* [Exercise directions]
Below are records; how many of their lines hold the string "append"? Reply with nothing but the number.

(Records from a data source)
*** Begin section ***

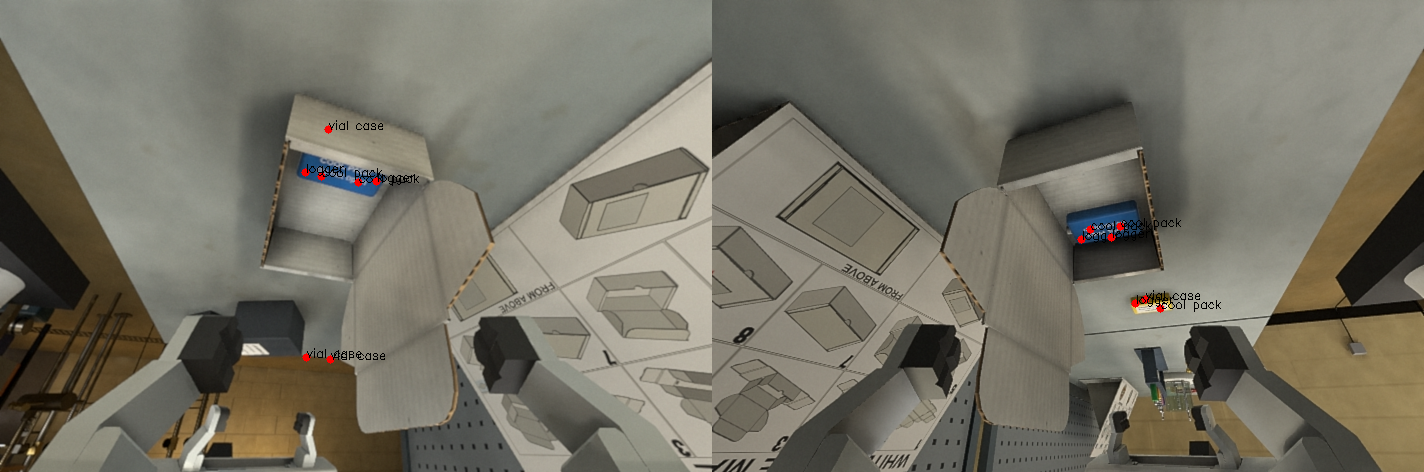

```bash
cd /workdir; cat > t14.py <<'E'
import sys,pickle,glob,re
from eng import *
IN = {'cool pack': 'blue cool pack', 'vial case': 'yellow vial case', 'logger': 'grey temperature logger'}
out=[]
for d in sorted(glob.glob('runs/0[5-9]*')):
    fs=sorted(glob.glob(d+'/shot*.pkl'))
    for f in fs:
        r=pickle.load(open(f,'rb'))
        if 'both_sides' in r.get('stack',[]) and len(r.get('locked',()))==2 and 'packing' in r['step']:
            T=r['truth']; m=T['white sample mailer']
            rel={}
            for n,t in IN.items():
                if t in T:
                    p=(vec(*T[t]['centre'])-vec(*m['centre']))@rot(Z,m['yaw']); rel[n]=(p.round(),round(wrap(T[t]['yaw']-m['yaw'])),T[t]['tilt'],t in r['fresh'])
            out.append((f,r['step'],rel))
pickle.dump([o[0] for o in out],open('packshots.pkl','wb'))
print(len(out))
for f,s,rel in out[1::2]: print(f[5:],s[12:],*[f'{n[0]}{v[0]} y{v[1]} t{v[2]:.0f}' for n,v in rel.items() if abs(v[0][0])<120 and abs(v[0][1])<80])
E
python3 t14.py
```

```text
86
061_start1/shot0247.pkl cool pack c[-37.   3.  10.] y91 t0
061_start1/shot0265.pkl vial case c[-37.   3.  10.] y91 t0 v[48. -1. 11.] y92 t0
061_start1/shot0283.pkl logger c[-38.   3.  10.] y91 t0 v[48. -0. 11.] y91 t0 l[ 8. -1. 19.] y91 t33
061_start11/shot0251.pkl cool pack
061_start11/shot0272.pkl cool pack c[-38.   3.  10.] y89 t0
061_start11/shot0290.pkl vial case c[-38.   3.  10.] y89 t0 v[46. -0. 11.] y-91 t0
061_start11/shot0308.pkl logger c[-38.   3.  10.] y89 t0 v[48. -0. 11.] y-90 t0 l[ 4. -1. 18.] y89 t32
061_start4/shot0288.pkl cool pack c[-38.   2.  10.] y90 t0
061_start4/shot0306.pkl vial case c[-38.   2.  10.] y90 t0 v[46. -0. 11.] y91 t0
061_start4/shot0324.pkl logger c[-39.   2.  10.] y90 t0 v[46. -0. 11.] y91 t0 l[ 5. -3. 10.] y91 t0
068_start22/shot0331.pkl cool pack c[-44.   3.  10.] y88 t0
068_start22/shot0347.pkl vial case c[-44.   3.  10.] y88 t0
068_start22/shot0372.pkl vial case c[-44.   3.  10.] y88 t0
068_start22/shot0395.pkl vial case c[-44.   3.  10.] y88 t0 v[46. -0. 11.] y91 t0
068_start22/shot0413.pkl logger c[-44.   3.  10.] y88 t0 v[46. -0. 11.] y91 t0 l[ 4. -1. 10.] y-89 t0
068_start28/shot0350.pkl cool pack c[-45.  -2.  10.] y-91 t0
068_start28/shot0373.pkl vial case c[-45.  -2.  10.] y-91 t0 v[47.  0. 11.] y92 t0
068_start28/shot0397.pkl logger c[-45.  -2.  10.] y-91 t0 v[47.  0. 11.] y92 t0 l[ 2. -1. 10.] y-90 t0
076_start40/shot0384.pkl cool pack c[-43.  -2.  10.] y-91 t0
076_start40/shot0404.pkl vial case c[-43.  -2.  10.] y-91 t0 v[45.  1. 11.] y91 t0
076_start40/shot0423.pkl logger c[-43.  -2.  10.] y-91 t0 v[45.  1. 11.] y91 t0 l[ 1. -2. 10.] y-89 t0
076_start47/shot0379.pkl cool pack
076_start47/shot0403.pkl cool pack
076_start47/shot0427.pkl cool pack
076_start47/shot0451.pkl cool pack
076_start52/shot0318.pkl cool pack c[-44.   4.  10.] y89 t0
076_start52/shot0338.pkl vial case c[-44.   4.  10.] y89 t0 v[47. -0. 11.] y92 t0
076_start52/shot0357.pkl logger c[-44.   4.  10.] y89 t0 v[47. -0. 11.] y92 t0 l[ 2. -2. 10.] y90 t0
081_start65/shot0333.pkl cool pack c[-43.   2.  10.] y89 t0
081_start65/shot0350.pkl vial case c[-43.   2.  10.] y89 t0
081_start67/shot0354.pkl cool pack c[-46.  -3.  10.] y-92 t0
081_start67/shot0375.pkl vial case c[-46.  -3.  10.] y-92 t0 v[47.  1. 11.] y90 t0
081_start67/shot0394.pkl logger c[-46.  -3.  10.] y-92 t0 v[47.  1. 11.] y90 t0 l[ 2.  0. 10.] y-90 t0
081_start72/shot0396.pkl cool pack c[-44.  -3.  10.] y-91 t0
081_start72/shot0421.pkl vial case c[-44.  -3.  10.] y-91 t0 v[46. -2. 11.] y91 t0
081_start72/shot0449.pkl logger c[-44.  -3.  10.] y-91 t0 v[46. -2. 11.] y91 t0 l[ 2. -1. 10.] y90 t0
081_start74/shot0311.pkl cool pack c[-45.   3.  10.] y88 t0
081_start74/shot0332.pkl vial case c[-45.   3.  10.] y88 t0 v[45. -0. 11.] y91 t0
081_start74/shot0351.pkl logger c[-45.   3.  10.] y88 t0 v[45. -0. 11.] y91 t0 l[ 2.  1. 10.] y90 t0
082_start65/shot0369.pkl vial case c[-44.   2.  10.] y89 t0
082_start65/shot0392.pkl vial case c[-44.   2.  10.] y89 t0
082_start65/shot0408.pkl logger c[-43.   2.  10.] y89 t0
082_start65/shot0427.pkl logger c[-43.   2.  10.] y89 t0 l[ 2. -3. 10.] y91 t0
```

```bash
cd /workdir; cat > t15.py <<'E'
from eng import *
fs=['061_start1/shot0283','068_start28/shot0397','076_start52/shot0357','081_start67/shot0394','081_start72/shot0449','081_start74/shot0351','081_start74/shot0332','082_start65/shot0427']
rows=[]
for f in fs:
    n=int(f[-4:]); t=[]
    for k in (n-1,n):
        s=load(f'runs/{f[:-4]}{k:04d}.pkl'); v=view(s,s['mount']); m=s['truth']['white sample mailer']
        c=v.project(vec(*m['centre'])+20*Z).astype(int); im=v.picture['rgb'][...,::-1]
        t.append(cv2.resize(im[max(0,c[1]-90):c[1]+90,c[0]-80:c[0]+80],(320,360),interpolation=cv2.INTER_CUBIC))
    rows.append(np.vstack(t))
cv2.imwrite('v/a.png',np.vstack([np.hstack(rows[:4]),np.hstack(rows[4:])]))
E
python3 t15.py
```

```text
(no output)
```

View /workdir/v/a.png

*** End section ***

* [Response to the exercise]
3